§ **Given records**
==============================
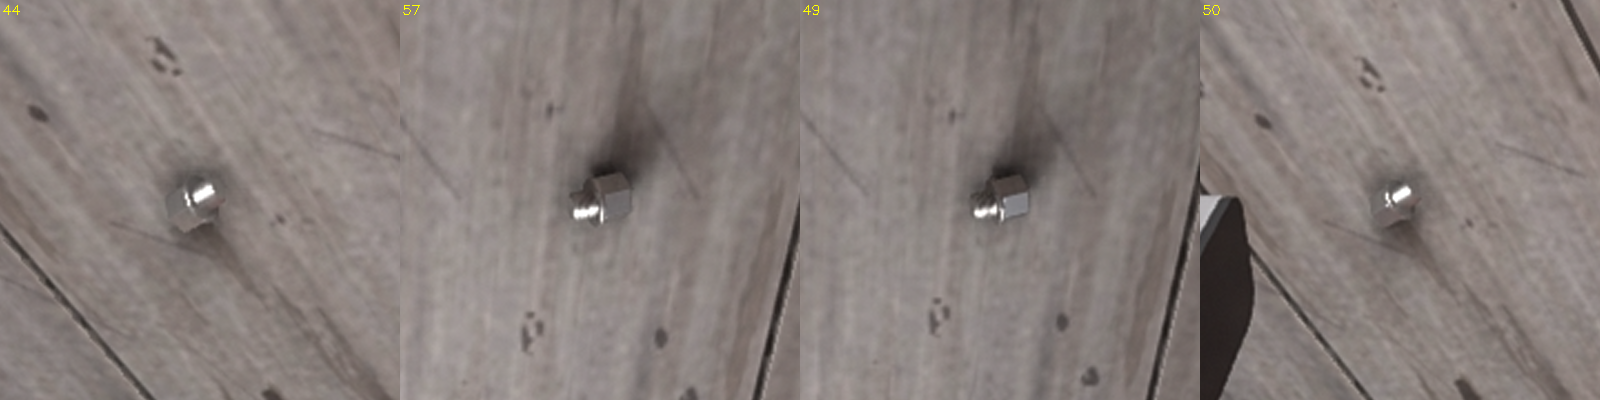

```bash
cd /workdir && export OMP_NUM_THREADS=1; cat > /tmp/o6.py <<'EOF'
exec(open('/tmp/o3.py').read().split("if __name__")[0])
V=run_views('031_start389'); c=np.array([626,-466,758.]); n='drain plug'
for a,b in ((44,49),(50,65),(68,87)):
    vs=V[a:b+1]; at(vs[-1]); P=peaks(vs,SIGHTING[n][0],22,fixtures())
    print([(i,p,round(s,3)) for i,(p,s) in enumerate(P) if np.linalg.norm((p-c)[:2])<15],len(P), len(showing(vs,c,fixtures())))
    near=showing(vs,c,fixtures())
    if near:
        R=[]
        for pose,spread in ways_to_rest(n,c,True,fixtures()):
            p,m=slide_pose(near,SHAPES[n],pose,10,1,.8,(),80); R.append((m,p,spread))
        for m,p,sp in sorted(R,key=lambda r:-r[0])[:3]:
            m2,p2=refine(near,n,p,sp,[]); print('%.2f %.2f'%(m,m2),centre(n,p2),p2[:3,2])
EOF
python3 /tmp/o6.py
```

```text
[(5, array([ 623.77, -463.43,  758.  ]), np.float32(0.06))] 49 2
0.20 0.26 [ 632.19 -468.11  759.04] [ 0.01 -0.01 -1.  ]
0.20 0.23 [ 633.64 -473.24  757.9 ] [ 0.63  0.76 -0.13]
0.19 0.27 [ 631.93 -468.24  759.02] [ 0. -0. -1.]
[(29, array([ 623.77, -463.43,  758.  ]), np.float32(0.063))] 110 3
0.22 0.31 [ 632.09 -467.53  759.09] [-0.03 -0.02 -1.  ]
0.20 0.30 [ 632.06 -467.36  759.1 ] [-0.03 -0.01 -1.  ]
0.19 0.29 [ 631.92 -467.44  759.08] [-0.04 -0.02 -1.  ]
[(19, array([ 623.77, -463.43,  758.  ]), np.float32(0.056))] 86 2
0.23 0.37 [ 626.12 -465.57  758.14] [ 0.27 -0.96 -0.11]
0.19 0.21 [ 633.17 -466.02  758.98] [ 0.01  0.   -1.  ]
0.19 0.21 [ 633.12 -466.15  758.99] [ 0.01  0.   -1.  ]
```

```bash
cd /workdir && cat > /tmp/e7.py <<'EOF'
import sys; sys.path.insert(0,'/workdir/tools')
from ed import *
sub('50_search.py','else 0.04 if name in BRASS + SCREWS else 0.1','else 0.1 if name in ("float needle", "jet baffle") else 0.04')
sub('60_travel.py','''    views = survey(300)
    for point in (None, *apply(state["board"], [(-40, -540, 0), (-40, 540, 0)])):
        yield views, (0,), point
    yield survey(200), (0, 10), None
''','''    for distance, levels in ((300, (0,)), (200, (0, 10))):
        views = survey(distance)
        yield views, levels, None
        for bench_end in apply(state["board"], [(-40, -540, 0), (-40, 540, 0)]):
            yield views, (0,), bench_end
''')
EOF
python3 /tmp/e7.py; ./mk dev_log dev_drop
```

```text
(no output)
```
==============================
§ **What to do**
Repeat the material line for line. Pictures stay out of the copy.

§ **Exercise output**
```bash
cd /workdir && export OMP_NUM_THREADS=1; cat > /tmp/o6.py <<'EOF'
exec(open('/tmp/o3.py').read().split("if __name__")[0])
V=run_views('031_start389'); c=np.array([626,-466,758.]); n='drain plug'
for a,b in ((44,49),(50,65),(68,87)):
    vs=V[a:b+1]; at(vs[-1]); P=peaks(vs,SIGHTING[n][0],22,fixtures())
    print([(i,p,round(s,3)) for i,(p,s) in enumerate(P) if np.linalg.norm((p-c)[:2])<15],len(P), len(showing(vs,c,fixtures())))
    near=showing(vs,c,fixtures())
    if near:
        R=[]
        for pose,spread in ways_to_rest(n,c,True,fixtures()):
            p,m=slide_pose(near,SHAPES[n],pose,10,1,.8,(),80); R.append((m,p,spread))
        for m,p,sp in sorted(R,key=lambda r:-r[0])[:3]:
            m2,p2=refine(near,n,p,sp,[]); print('%.2f %.2f'%(m,m2),centre(n,p2),p2[:3,2])
EOF
python3 /tmp/o6.py
```

```text
[(5, array([ 623.77, -463.43,  758.  ]), np.float32(0.06))] 49 2
0.20 0.26 [ 632.19 -468.11  759.04] [ 0.01 -0.01 -1.  ]
0.20 0.23 [ 633.64 -473.24  757.9 ] [ 0.63  0.76 -0.13]
0.19 0.27 [ 631.93 -468.24  759.02] [ 0. -0. -1.]
[(29, array([ 623.77, -463.43,  758.  ]), np.float32(0.063))] 110 3
0.22 0.31 [ 632.09 -467.53  759.09] [-0.03 -0.02 -1.  ]
0.20 0.30 [ 632.06 -467.36  759.1 ] [-0.03 -0.01 -1.  ]
0.19 0.29 [ 631.92 -467.44  759.08] [-0.04 -0.02 -1.  ]
[(19, array([ 623.77, -463.43,  758.  ]), np.float32(0.056))] 86 2
0.23 0.37 [ 626.12 -465.57  758.14] [ 0.27 -0.96 -0.11]
0.19 0.21 [ 633.17 -466.02  758.98] [ 0.01  0.   -1.  ]
0.19 0.21 [ 633.12 -466.15  758.99] [ 0.01  0.   -1.  ]
```

```bash
cd /workdir && cat > /tmp/e7.py <<'EOF'
import sys; sys.path.insert(0,'/workdir/tools')
from ed import *
sub('50_search.py','else 0.04 if name in BRASS + SCREWS else 0.1','else 0.1 if name in ("float needle", "jet baffle") else 0.04')
sub('60_travel.py','''    views = survey(300)
    for point in (None, *apply(state["board"], [(-40, -540, 0), (-40, 540, 0)])):
        yield views, (0,), point
    yield survey(200), (0, 10), None
''','''    for distance, levels in ((300, (0,)), (200, (0, 10))):
        views = survey(distance)
        yield views, levels, None
        for bench_end in apply(state["board"], [(-40, -540, 0), (-40, 540, 0)]):
            yield views, (0,), bench_end
''')
EOF
python3 /tmp/e7.py; ./mk dev_log dev_drop
```

```text
(no output)
```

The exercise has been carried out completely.